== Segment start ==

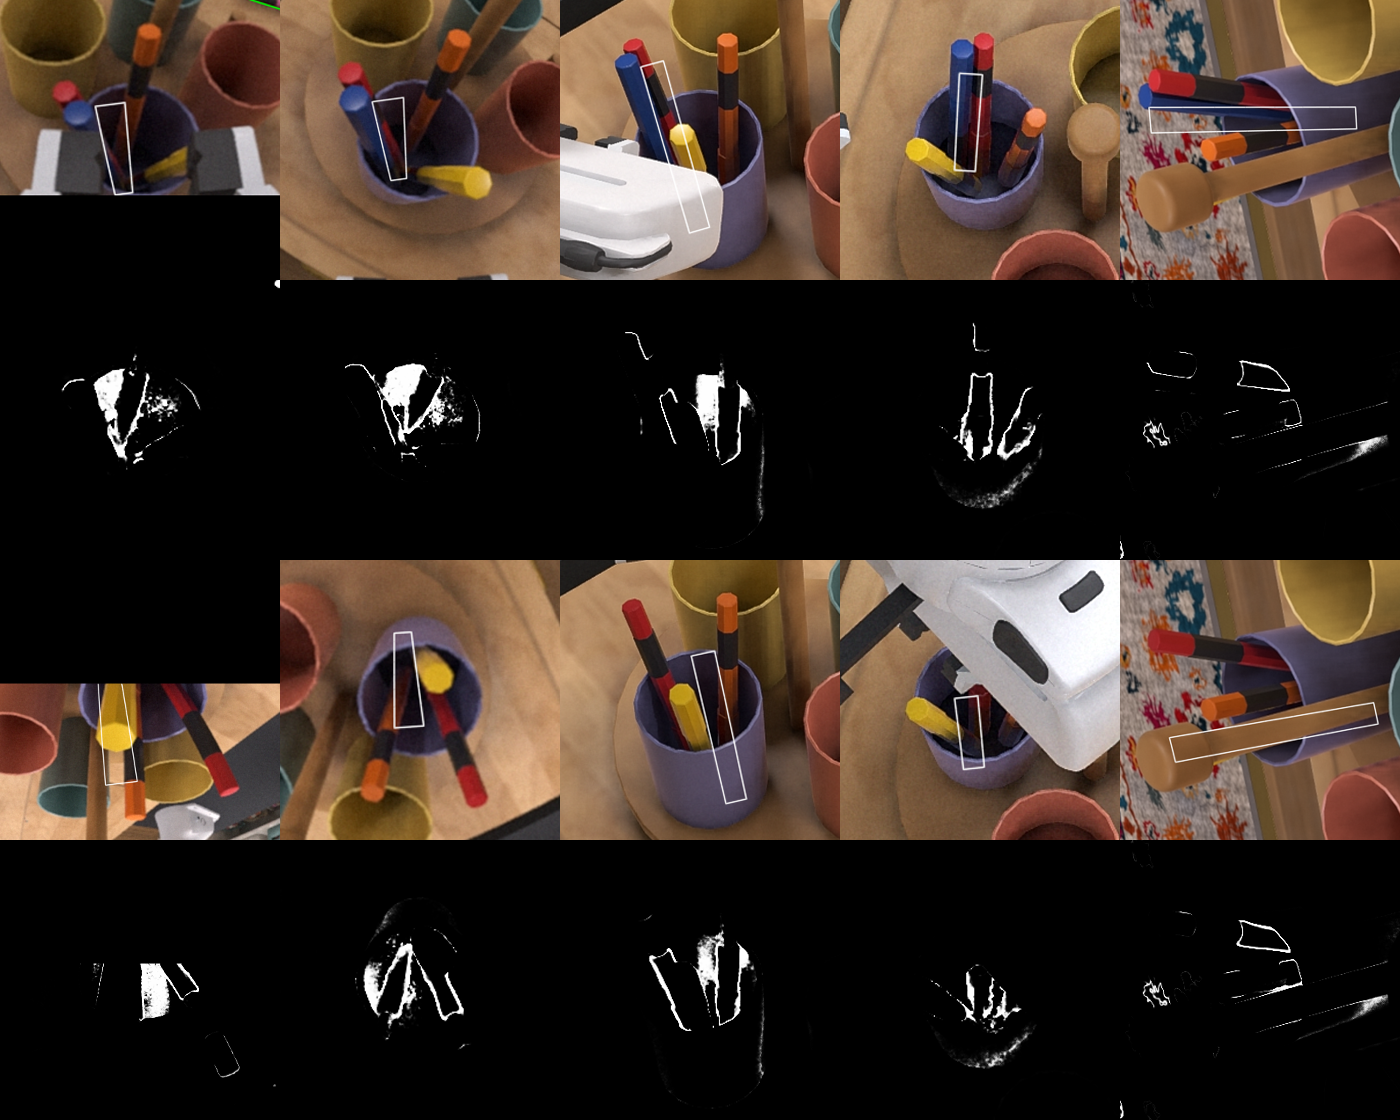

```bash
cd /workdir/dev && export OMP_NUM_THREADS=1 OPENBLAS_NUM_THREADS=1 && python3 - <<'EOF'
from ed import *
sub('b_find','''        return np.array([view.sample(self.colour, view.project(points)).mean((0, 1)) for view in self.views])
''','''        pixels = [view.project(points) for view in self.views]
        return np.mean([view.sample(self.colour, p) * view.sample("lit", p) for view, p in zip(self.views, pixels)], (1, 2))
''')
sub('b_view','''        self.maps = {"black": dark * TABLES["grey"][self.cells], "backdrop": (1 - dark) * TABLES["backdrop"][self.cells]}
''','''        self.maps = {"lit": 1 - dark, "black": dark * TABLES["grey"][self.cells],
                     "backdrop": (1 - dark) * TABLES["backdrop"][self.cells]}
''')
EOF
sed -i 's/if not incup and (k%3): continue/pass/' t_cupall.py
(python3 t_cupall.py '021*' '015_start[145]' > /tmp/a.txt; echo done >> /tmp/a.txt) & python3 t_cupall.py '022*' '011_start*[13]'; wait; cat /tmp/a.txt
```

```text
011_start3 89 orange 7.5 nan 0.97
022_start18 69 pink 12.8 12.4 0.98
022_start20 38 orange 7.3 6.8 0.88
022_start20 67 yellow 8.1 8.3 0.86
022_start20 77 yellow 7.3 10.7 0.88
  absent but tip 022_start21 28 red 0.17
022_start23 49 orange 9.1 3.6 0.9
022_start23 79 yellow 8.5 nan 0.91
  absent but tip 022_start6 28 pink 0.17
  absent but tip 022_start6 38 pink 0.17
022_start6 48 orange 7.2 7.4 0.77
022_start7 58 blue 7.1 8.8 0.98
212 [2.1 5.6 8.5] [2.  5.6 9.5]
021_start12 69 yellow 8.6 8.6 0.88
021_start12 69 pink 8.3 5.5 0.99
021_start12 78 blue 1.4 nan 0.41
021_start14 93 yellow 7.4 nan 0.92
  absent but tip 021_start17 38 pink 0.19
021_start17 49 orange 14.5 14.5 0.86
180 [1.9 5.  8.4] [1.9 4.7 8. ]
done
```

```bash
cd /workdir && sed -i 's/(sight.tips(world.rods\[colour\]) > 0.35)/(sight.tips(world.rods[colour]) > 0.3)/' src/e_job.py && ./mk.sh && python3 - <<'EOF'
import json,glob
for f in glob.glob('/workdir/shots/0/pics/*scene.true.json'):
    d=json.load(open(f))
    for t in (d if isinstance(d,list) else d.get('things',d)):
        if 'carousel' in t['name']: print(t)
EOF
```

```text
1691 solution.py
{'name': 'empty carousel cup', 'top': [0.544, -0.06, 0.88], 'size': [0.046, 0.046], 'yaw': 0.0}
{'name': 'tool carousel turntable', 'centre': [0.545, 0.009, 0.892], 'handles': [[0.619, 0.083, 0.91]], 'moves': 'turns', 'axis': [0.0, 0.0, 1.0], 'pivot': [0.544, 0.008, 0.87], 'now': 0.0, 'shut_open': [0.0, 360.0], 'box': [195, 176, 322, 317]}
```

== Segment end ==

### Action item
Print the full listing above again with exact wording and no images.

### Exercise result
```bash
cd /workdir/dev && export OMP_NUM_THREADS=1 OPENBLAS_NUM_THREADS=1 && python3 - <<'EOF'
from ed import *
sub('b_find','''        return np.array([view.sample(self.colour, view.project(points)).mean((0, 1)) for view in self.views])
''','''        pixels = [view.project(points) for view in self.views]
        return np.mean([view.sample(self.colour, p) * view.sample("lit", p) for view, p in zip(self.views, pixels)], (1, 2))
''')
sub('b_view','''        self.maps = {"black": dark * TABLES["grey"][self.cells], "backdrop": (1 - dark) * TABLES["backdrop"][self.cells]}
''','''        self.maps = {"lit": 1 - dark, "black": dark * TABLES["grey"][self.cells],
                     "backdrop": (1 - dark) * TABLES["backdrop"][self.cells]}
''')
EOF
sed -i 's/if not incup and (k%3): continue/pass/' t_cupall.py
(python3 t_cupall.py '021*' '015_start[145]' > /tmp/a.txt; echo done >> /tmp/a.txt) & python3 t_cupall.py '022*' '011_start*[13]'; wait; cat /tmp/a.txt
```

```text
011_start3 89 orange 7.5 nan 0.97
022_start18 69 pink 12.8 12.4 0.98
022_start20 38 orange 7.3 6.8 0.88
022_start20 67 yellow 8.1 8.3 0.86
022_start20 77 yellow 7.3 10.7 0.88
  absent but tip 022_start21 28 red 0.17
022_start23 49 orange 9.1 3.6 0.9
022_start23 79 yellow 8.5 nan 0.91
  absent but tip 022_start6 28 pink 0.17
  absent but tip 022_start6 38 pink 0.17
022_start6 48 orange 7.2 7.4 0.77
022_start7 58 blue 7.1 8.8 0.98
212 [2.1 5.6 8.5] [2.  5.6 9.5]
021_start12 69 yellow 8.6 8.6 0.88
021_start12 69 pink 8.3 5.5 0.99
021_start12 78 blue 1.4 nan 0.41
021_start14 93 yellow 7.4 nan 0.92
  absent but tip 021_start17 38 pink 0.19
021_start17 49 orange 14.5 14.5 0.86
180 [1.9 5.  8.4] [1.9 4.7 8. ]
done
```

```bash
cd /workdir && sed -i 's/(sight.tips(world.rods\[colour\]) > 0.35)/(sight.tips(world.rods[colour]) > 0.3)/' src/e_job.py && ./mk.sh && python3 - <<'EOF'
import json,glob
for f in glob.glob('/workdir/shots/0/pics/*scene.true.json'):
    d=json.load(open(f))
    for t in (d if isinstance(d,list) else d.get('things',d)):
        if 'carousel' in t['name']: print(t)
EOF
```

```text
1691 solution.py
{'name': 'empty carousel cup', 'top': [0.544, -0.06, 0.88], 'size': [0.046, 0.046], 'yaw': 0.0}
{'name': 'tool carousel turntable', 'centre': [0.545, 0.009, 0.892], 'handles': [[0.619, 0.083, 0.91]], 'moves': 'turns', 'axis': [0.0, 0.0, 1.0], 'pivot': [0.544, 0.008, 0.87], 'now': 0.0, 'shut_open': [0.0, 360.0], 'box': [195, 176, 322, 317]}
```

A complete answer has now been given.